The data demonstrates that in the minds of young people worldwide, there is clearly a trust pyramid, where personal relations reign supreme (7.77 for friends, 8.24 for family, etc.), followed by immediate service providers such as medical practitioners (7.01) and teachers (6.43), and organizations and data sources bring up the rear, the latter scoring as low as social media applications, which range from 2.13 to 4.17, and political entities averaging between 3.0 and 3.8. The principle of proximity is demonstrated through the high correlation of personal trust.

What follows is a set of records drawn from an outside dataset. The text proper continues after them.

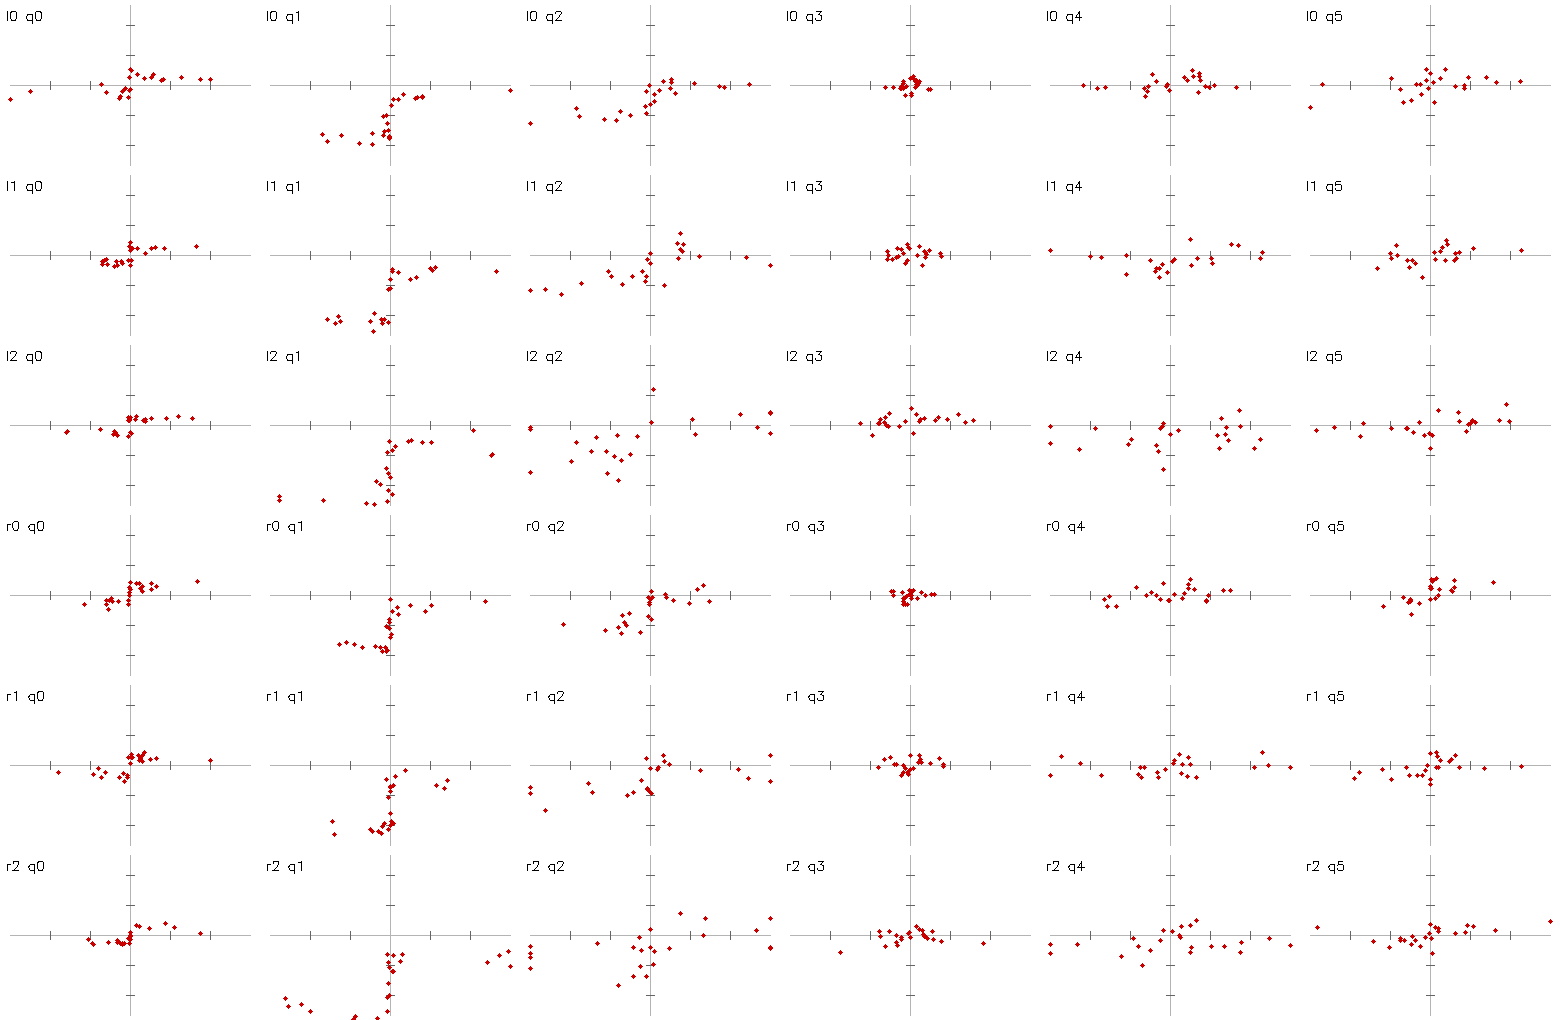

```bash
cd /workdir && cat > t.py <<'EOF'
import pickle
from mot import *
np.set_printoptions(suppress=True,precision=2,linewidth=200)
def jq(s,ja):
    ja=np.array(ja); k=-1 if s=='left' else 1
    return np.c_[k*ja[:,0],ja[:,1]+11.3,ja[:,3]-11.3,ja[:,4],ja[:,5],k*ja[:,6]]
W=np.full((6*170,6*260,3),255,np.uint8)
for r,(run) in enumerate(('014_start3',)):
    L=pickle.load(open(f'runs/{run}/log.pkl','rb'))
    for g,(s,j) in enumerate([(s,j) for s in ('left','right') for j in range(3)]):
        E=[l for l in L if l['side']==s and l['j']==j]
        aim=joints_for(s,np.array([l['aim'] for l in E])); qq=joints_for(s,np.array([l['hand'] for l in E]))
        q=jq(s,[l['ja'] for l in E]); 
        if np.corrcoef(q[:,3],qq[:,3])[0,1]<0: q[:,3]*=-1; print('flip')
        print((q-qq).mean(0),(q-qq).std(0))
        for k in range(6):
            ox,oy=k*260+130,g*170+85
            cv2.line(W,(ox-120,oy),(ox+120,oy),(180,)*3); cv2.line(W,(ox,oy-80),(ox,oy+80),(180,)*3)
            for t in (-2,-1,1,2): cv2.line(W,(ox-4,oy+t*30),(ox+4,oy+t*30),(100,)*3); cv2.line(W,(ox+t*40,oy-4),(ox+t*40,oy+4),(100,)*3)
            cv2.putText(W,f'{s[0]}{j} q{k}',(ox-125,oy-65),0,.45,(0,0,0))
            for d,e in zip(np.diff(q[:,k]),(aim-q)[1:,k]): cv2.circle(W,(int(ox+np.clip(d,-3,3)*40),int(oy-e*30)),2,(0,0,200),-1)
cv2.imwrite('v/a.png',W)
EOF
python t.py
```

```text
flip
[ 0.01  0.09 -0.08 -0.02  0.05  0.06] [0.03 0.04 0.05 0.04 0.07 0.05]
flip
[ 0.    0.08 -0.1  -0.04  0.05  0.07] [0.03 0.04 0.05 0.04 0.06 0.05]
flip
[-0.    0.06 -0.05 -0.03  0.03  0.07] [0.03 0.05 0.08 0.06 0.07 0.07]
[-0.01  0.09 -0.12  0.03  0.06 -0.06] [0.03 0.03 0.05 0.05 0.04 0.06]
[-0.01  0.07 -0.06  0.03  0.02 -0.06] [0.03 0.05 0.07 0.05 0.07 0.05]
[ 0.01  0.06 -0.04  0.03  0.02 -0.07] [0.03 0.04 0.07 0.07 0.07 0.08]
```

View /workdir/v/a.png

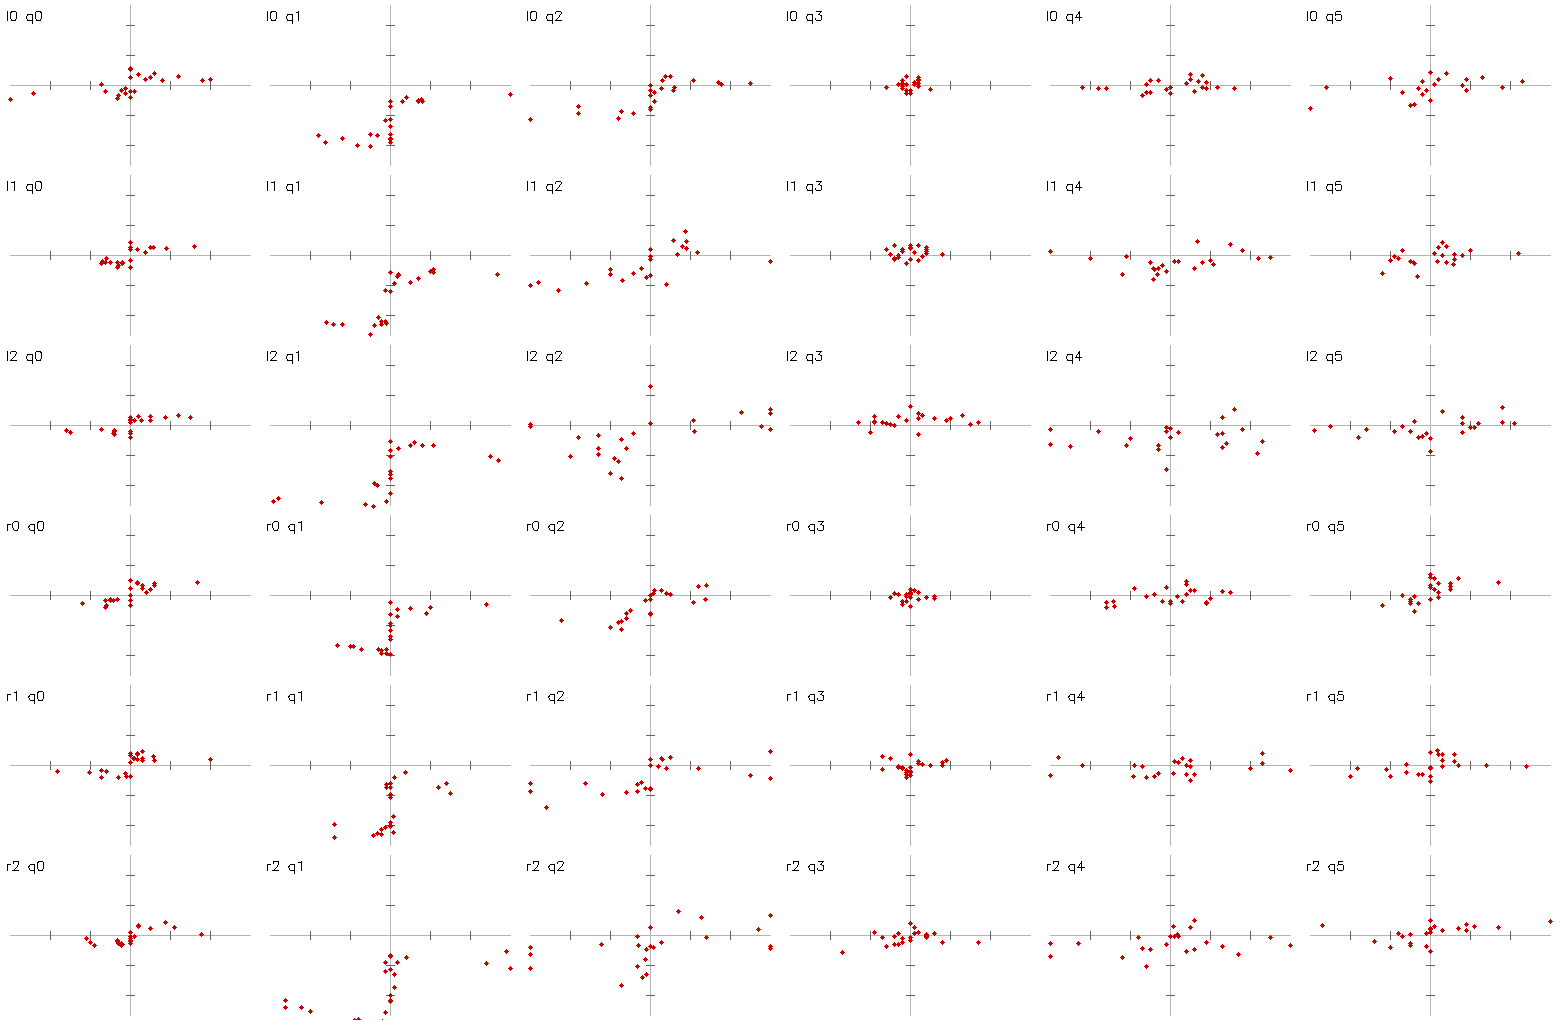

On regional levels, Brazil presents a consistently high degree of trust in interpersonal and community institutions but at the same time an abnormally low political trust, while Syria exhibits selective trust, where hands-on service providers are preferred to more abstract national institutions; in Russia, there is a general institutional skepticism, which is especially acute when applied to religious leaders and independent journalists, while in the US, there is above-average trust in local schools, local officials, and healthcare, yet steep declines for national politics and social media.
However, the thread that runs through all of these is that the youth trust people they know or people that work directly with individuals far more than they trust systems, platforms, or any political structure, which may highlight the personal nature of trust in 2025. This is of profound significance because the implications are that trust does not reside within systems or structures of authority, and that trust can only be built through continuous personal interactions at the hands of competent individuals.
3. How can we build trust?
When asked how to actually build trust, young people prioritize actionable behaviors over abstract values: honesty leads overwhelmingly (72 responses), followed by reliability (50), understanding (43), communication (29), and emotional safety (28), while traditional institutional safeguards like boundaries (3), confidentiality (5), and even competence (5) barely register. This ranking reveals a pragmatic wisdom—respondents recognize that trust isn’t built through policies or credentials but through consistent, authentic human behavior.
The relatively high emphasis on familiarity and repeated interaction (27) underscores that trust requires time and sustained presence, not one-off gestures. Context matters significantly in application: for schools, students prioritize accountability and confidentiality (wanting assurance that sharing won’t lead to punitive consequences), plus boundaries that establish mutual respect between teachers and students.
For news and social media, honesty and unbiased presentation dominate concerns. For personal relationships, no judgment and clear boundaries emerge as foundational, while for elected officials, communication that demonstrates genuine listening and understanding of diverse community needs takes precedence.
The gap between what young people say builds trust (honesty, reliability, understanding) and what institutions typically offer (competence credentials, official policies, hierarchical authority) explains much of the trust deficit revealed in the rankings data. The pathway forward is clear but demanding: institutions must shift from broadcasting authority to demonstrating consistency, from claiming expertise to showing understanding, and from expecting deference to earning trust through transparent, accountable, repeated positive interactions that prove—not proclaim—trustworthiness.